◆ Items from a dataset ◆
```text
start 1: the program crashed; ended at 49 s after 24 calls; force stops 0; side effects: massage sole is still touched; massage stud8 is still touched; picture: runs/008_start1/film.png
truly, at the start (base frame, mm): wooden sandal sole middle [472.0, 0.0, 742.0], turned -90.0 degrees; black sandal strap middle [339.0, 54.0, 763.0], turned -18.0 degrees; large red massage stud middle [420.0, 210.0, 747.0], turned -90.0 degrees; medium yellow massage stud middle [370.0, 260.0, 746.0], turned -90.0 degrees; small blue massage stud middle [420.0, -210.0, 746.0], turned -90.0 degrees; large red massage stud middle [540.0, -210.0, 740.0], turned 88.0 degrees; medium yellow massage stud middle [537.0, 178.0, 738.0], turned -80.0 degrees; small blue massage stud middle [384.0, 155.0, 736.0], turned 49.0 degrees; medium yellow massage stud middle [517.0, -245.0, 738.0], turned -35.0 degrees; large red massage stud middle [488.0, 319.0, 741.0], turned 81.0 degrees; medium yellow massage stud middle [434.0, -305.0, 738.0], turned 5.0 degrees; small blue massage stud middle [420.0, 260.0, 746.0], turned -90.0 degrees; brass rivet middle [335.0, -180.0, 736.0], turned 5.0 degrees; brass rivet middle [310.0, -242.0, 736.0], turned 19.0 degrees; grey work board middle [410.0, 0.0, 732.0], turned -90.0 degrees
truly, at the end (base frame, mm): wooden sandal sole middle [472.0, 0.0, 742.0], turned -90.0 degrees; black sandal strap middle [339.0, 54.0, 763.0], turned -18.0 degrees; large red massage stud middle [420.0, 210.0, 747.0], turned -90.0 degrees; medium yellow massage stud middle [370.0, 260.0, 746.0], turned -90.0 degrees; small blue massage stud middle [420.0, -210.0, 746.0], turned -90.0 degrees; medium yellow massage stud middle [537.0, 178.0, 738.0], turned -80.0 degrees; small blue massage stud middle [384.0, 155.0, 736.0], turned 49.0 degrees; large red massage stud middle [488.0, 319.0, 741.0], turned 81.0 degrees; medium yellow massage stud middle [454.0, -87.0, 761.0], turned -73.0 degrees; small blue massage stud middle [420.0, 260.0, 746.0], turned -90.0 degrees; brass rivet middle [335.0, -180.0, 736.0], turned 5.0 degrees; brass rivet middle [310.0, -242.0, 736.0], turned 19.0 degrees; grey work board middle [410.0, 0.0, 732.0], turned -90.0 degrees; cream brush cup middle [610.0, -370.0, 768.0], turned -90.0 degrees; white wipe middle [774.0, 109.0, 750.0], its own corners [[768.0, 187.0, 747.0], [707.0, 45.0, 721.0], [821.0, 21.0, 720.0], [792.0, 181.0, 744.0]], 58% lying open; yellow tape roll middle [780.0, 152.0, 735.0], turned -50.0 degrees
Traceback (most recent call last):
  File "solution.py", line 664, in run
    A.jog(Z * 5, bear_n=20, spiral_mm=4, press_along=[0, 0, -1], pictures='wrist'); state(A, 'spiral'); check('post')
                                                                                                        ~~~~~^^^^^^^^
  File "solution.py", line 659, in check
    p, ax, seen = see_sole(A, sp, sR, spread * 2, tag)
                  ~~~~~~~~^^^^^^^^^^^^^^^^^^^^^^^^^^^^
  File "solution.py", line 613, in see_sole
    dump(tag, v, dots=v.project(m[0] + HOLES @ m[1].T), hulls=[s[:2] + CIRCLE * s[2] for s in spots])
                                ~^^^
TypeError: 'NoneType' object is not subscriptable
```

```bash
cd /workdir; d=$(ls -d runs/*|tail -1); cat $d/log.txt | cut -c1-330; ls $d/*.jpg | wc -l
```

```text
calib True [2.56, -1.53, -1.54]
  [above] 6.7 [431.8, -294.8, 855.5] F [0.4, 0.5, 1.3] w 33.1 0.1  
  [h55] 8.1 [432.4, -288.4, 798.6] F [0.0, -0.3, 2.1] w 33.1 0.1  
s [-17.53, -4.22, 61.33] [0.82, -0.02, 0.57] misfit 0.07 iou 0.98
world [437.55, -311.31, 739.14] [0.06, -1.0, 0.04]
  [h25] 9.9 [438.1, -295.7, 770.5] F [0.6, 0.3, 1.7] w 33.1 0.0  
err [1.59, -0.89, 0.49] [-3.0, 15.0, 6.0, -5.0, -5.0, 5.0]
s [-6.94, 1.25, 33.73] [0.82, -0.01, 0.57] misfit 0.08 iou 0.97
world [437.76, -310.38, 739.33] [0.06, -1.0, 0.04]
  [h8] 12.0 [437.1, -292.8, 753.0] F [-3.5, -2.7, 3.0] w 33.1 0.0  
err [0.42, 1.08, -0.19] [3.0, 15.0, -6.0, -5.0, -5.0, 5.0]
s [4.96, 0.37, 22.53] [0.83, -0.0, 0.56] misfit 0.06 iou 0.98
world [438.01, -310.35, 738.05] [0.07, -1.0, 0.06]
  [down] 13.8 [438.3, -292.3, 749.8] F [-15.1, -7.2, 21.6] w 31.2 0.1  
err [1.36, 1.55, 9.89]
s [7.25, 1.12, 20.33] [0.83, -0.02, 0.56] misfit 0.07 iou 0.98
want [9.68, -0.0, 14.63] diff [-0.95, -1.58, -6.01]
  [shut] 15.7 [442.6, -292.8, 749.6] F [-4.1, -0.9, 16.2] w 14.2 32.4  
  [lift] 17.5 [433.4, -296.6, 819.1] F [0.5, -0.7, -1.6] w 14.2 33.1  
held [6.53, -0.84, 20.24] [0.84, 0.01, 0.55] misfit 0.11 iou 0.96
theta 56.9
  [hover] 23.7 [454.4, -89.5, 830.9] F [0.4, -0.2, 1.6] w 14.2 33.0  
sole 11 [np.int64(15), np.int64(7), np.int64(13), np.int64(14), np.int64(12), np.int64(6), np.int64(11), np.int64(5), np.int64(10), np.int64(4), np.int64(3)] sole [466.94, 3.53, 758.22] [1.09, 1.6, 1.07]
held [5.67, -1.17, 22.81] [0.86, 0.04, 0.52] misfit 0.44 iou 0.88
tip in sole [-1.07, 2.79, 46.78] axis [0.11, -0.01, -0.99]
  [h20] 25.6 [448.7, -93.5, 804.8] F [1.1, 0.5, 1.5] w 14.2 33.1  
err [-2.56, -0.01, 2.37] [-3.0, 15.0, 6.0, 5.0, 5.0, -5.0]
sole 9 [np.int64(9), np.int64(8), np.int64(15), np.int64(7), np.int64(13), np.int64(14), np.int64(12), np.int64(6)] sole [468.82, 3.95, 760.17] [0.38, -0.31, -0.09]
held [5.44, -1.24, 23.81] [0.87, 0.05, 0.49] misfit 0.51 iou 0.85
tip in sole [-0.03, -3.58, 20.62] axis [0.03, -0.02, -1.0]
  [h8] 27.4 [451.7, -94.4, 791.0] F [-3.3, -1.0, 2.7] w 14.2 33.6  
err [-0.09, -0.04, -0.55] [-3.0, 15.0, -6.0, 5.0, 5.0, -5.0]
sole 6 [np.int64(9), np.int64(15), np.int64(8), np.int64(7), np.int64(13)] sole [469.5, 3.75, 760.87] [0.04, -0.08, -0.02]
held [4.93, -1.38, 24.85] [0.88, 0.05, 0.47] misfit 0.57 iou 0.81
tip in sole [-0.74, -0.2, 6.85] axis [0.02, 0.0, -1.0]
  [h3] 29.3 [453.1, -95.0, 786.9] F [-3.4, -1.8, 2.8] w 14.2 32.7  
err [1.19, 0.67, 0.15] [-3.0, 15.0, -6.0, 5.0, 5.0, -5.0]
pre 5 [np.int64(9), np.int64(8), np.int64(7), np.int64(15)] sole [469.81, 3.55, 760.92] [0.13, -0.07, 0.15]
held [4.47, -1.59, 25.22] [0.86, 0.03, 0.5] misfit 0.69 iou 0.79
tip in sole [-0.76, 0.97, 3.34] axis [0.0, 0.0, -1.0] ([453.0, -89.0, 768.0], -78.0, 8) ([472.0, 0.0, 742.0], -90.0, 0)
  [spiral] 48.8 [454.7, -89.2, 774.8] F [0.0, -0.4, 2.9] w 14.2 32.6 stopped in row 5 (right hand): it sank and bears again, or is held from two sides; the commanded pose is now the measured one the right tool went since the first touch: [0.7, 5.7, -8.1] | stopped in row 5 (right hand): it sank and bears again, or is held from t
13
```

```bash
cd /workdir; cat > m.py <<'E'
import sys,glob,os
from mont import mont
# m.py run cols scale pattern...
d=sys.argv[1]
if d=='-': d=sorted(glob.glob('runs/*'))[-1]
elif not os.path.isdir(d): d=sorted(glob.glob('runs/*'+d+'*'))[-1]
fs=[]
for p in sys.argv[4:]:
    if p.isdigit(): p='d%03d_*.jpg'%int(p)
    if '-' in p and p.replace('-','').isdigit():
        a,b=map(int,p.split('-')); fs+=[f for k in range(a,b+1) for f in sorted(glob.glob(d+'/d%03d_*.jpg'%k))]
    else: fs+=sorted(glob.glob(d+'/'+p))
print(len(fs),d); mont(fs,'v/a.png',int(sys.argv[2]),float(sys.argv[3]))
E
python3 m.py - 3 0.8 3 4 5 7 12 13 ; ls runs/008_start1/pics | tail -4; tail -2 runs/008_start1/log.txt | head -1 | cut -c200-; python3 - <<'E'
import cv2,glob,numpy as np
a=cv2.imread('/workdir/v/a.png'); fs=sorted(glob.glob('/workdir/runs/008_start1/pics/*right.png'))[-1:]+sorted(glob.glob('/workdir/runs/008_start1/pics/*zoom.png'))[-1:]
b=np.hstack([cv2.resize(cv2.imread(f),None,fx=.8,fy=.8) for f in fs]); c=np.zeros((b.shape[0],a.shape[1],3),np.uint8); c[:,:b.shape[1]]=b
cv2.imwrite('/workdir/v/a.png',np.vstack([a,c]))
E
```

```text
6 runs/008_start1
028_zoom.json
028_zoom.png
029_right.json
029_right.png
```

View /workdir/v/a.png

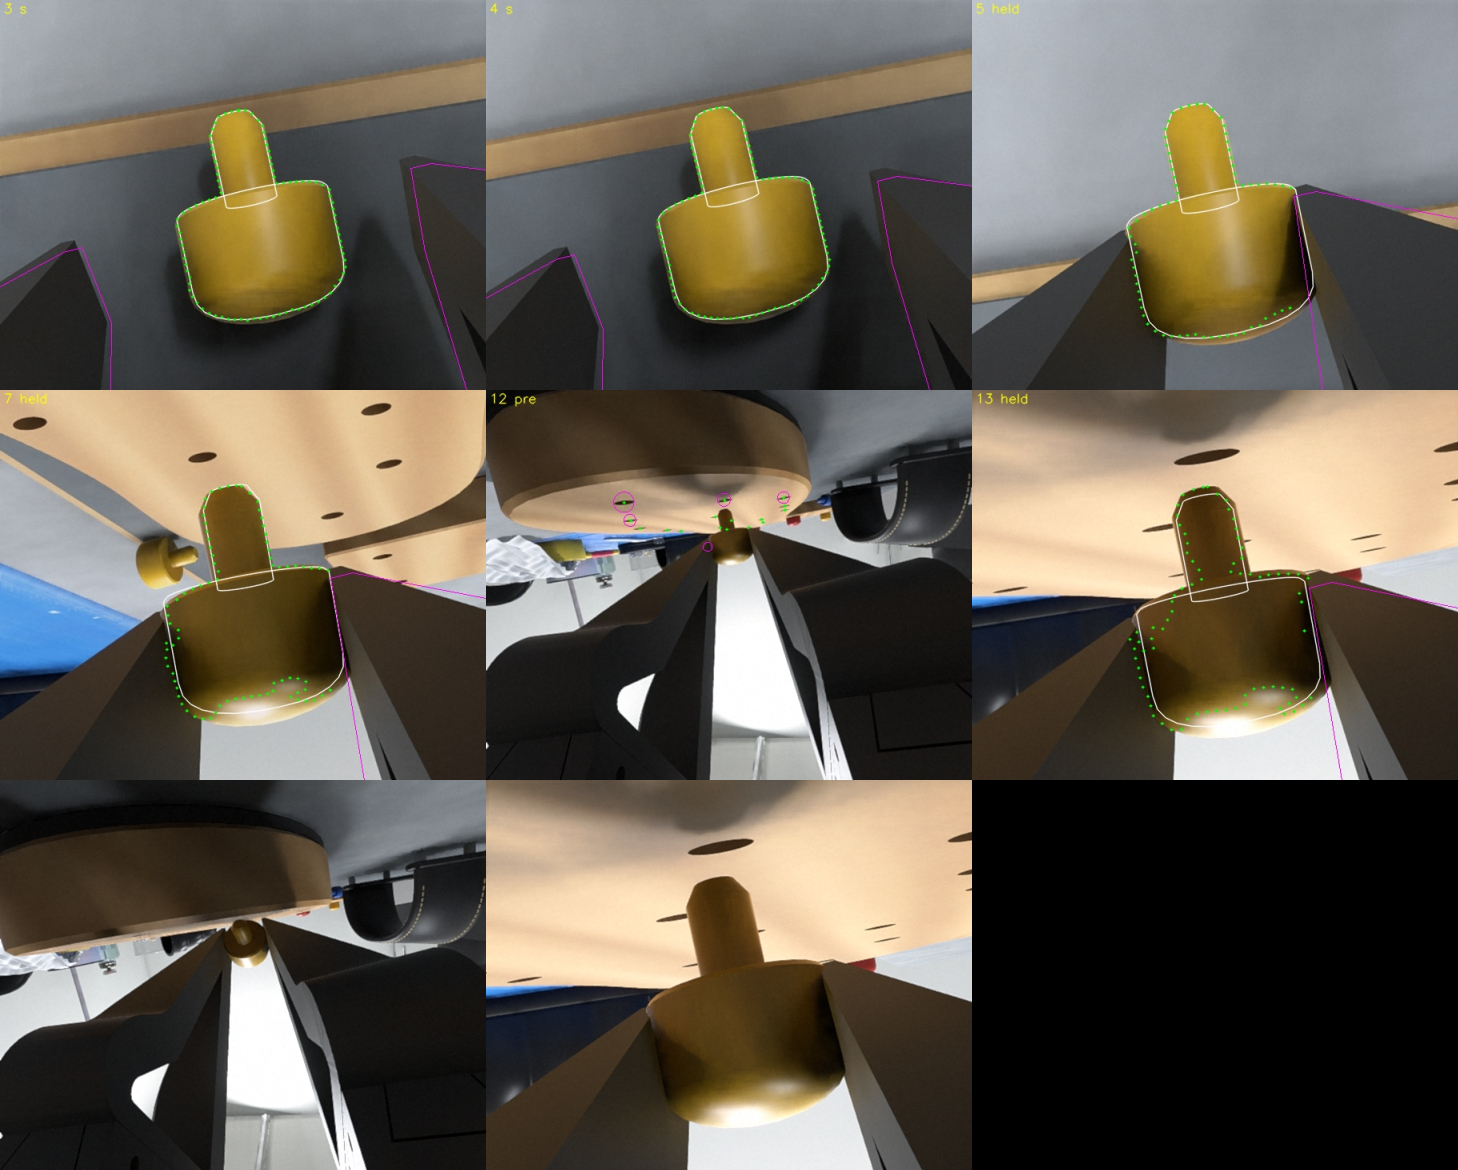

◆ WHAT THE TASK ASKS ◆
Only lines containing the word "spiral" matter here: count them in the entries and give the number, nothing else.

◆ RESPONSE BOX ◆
2